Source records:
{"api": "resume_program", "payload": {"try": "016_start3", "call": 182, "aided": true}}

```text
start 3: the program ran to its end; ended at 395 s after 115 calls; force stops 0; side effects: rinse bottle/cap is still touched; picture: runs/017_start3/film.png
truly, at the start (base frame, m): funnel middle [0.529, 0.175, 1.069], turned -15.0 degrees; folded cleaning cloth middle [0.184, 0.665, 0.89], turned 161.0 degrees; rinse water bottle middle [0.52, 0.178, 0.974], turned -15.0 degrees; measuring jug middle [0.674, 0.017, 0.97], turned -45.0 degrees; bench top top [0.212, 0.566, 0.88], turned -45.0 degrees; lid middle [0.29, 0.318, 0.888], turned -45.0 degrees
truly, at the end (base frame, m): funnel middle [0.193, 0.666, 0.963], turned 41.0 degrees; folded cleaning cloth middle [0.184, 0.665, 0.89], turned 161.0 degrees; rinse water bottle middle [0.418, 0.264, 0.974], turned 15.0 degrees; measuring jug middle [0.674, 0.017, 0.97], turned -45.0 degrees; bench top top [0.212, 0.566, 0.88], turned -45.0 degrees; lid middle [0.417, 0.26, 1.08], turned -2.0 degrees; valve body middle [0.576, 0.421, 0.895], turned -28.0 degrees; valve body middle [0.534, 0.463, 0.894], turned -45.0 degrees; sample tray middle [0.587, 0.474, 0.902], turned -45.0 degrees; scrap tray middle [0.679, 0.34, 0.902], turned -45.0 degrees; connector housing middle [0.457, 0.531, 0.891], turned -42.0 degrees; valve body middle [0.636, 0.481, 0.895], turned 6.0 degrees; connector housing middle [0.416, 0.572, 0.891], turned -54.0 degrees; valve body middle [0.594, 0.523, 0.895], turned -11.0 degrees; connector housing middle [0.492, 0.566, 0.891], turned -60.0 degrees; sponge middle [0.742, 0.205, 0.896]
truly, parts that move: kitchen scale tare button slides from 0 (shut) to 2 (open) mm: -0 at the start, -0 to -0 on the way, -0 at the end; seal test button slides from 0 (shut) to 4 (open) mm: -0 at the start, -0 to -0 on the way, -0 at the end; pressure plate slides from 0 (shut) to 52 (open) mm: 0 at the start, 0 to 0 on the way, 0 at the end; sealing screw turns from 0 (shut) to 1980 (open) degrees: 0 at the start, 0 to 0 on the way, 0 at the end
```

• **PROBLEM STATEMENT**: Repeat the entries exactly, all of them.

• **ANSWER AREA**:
{"api": "resume_program", "payload": {"try": "016_start3", "call": 182, "aided": true}}

```text
start 3: the program ran to its end; ended at 395 s after 115 calls; force stops 0; side effects: rinse bottle/cap is still touched; picture: runs/017_start3/film.png
truly, at the start (base frame, m): funnel middle [0.529, 0.175, 1.069], turned -15.0 degrees; folded cleaning cloth middle [0.184, 0.665, 0.89], turned 161.0 degrees; rinse water bottle middle [0.52, 0.178, 0.974], turned -15.0 degrees; measuring jug middle [0.674, 0.017, 0.97], turned -45.0 degrees; bench top top [0.212, 0.566, 0.88], turned -45.0 degrees; lid middle [0.29, 0.318, 0.888], turned -45.0 degrees
truly, at the end (base frame, m): funnel middle [0.193, 0.666, 0.963], turned 41.0 degrees; folded cleaning cloth middle [0.184, 0.665, 0.89], turned 161.0 degrees; rinse water bottle middle [0.418, 0.264, 0.974], turned 15.0 degrees; measuring jug middle [0.674, 0.017, 0.97], turned -45.0 degrees; bench top top [0.212, 0.566, 0.88], turned -45.0 degrees; lid middle [0.417, 0.26, 1.08], turned -2.0 degrees; valve body middle [0.576, 0.421, 0.895], turned -28.0 degrees; valve body middle [0.534, 0.463, 0.894], turned -45.0 degrees; sample tray middle [0.587, 0.474, 0.902], turned -45.0 degrees; scrap tray middle [0.679, 0.34, 0.902], turned -45.0 degrees; connector housing middle [0.457, 0.531, 0.891], turned -42.0 degrees; valve body middle [0.636, 0.481, 0.895], turned 6.0 degrees; connector housing middle [0.416, 0.572, 0.891], turned -54.0 degrees; valve body middle [0.594, 0.523, 0.895], turned -11.0 degrees; connector housing middle [0.492, 0.566, 0.891], turned -60.0 degrees; sponge middle [0.742, 0.205, 0.896]
truly, parts that move: kitchen scale tare button slides from 0 (shut) to 2 (open) mm: -0 at the start, -0 to -0 on the way, -0 at the end; seal test button slides from 0 (shut) to 4 (open) mm: -0 at the start, -0 to -0 on the way, -0 at the end; pressure plate slides from 0 (shut) to 52 (open) mm: 0 at the start, 0 to 0 on the way, 0 at the end; sealing screw turns from 0 (shut) to 1980 (open) degrees: 0 at the start, 0 to 0 on the way, 0 at the end
```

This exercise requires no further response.